Many observers doubt Congress will meet even this later deadline, because, in the words of Jeffrey Canard, a lawyer with Leva, Hawes, Symington, Martin & Oppenheimer, it ''nonchalantly'' missed the first deadline.
If Congress does not resolve the issue, faltering companies may find their net worth being drained in a years-long delay. They could have difficulty retaining employees and adequate supplies. The problem is especially acute for companies filing for reorganization under Chapter 11 of the Bankruptcy Act. Reorganization gives a company a temporary respite from its creditors and allows it to continue business.
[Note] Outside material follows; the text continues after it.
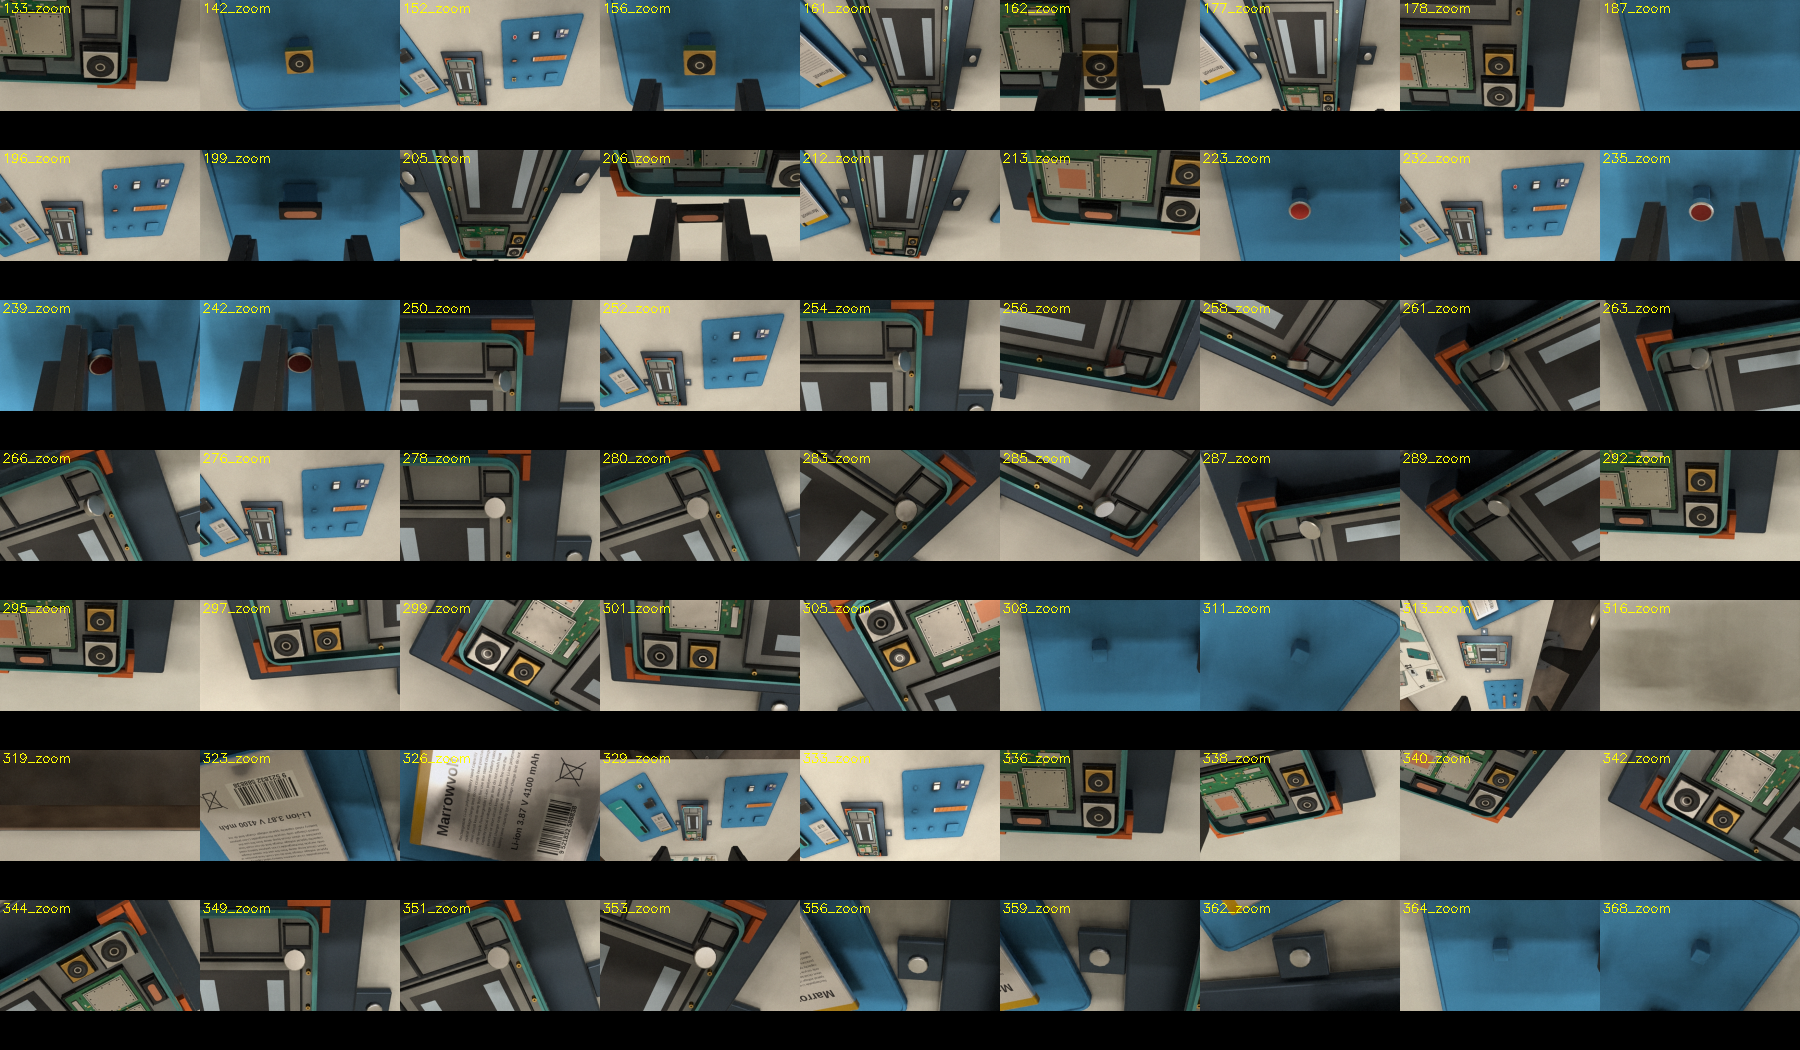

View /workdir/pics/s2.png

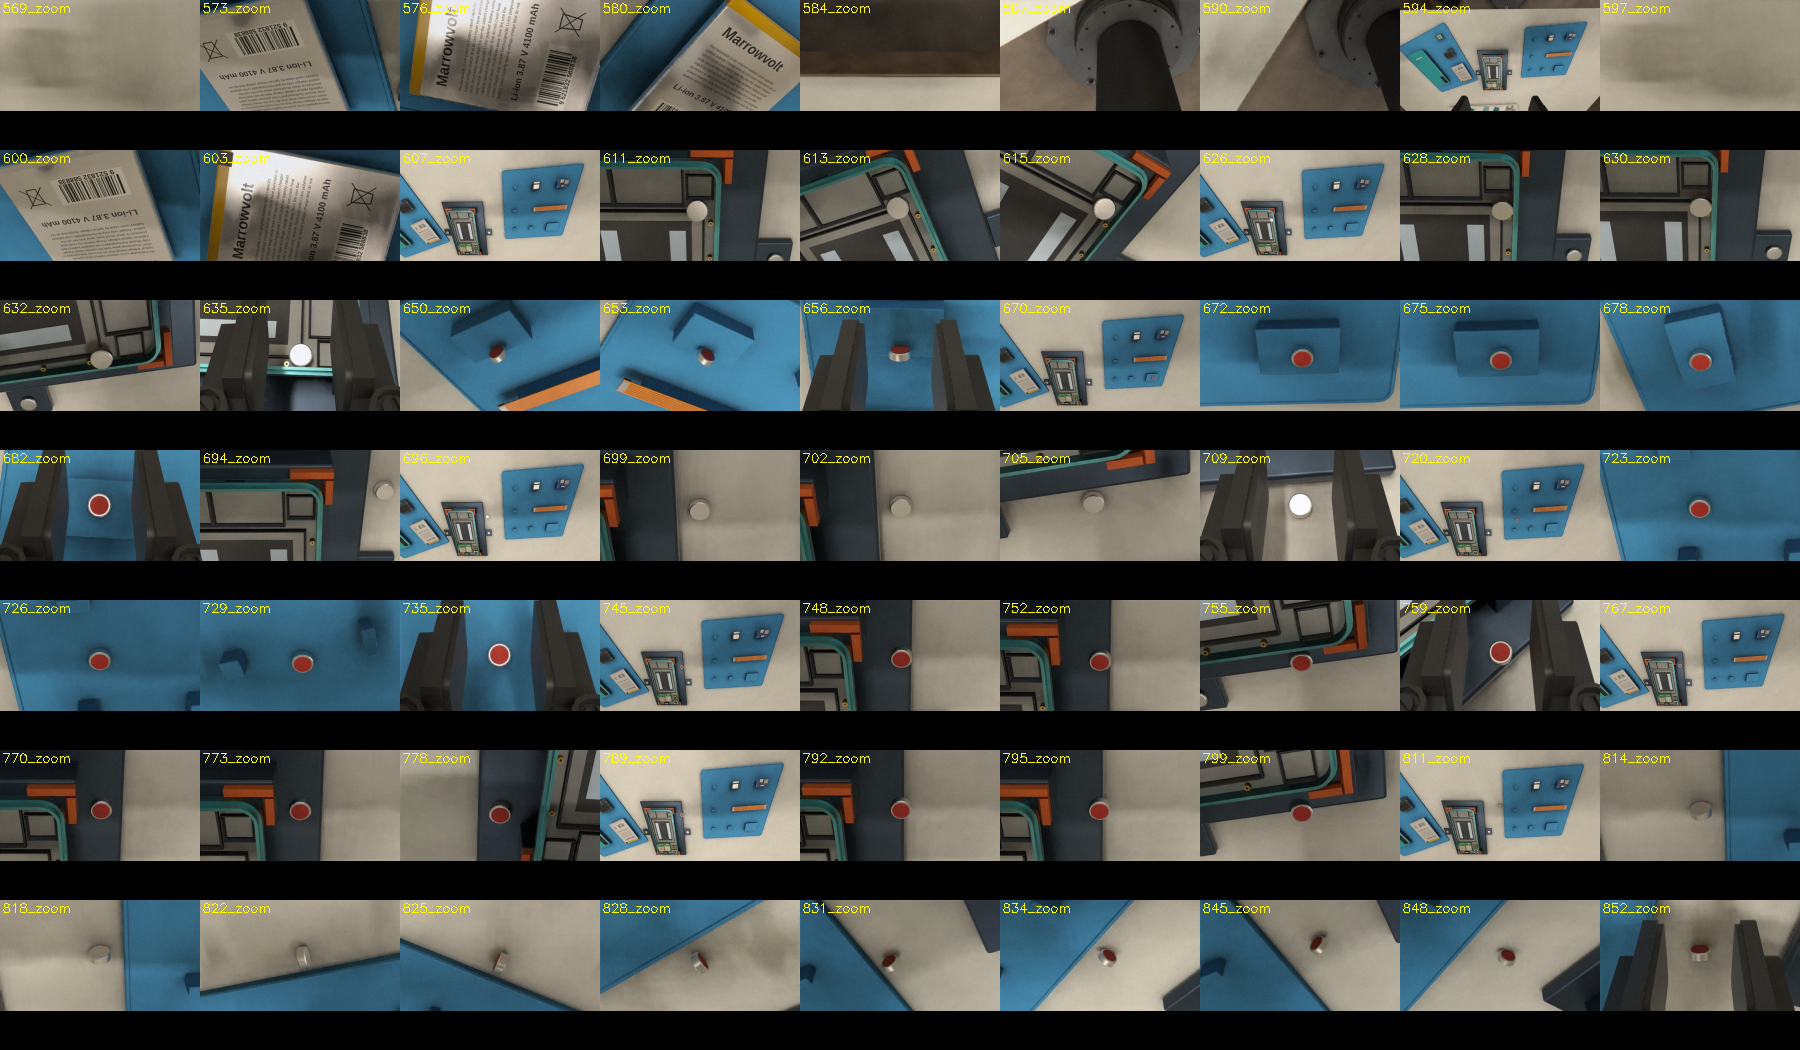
In contrast, straight bankruptcy liquidates the company's assets and distributes them to its creditors. Between June 30, 1981 and June 30, 1982, 56,423 companies filed for bankruptcy, according to the Administrative Office of the US Courts.
If Christmas Day arrives and bankruptcy courts are still in limbo, the Judicial Conference's ''proposed local rule'' goes into effect, decreasing their current powers. Under that system, a bankruptcy suit with a related common law case, such as a breach-of-contract suit, must make its way through the following labyrinth: The bankruptcy judge schedules the hearing, tries the case, makes his findings and conclusions, and presents the transcript to all parties, giving debtor and creditors 10 days to object. Because of the common law suit, the case is then rescheduled in federal district court and retried there. At the conclusion of that second trial, the plan for reorganization can be embarked upon.
''A case would take two to three times as long to dispose of,'' Vern Countryman, a professor at Harvard Law School, estimates. Currently, a typical reorganization case takes between two and four years. ''By that time the company would have dangled there'' until it folded, he said.
For the company to have a fighting chance for reorganization, it requires that the judge rule within 48 hours that it can use its assets to pay the most pressing bills, such as payroll, before its creditors.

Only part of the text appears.